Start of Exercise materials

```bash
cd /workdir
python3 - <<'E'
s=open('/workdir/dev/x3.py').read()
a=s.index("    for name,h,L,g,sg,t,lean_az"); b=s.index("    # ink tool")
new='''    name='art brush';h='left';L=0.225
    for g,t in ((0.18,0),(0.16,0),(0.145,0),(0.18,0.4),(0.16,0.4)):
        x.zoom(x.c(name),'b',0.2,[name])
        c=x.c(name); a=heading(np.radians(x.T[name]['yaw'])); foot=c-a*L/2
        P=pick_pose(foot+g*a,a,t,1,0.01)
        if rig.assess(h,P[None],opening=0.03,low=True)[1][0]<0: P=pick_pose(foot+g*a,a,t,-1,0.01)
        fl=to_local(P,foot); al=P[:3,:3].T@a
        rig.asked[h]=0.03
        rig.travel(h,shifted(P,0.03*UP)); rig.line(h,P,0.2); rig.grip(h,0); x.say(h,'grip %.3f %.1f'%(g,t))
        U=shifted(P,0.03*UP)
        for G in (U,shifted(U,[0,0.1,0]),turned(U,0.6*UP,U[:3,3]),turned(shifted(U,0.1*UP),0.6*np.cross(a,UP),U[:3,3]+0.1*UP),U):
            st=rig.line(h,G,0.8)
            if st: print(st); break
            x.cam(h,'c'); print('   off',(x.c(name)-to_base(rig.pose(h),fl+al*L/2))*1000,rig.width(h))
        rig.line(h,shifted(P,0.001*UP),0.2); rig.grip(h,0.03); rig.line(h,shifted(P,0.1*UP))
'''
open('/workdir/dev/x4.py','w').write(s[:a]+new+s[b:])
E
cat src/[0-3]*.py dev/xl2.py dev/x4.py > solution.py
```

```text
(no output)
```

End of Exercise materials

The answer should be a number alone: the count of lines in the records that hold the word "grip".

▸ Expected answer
2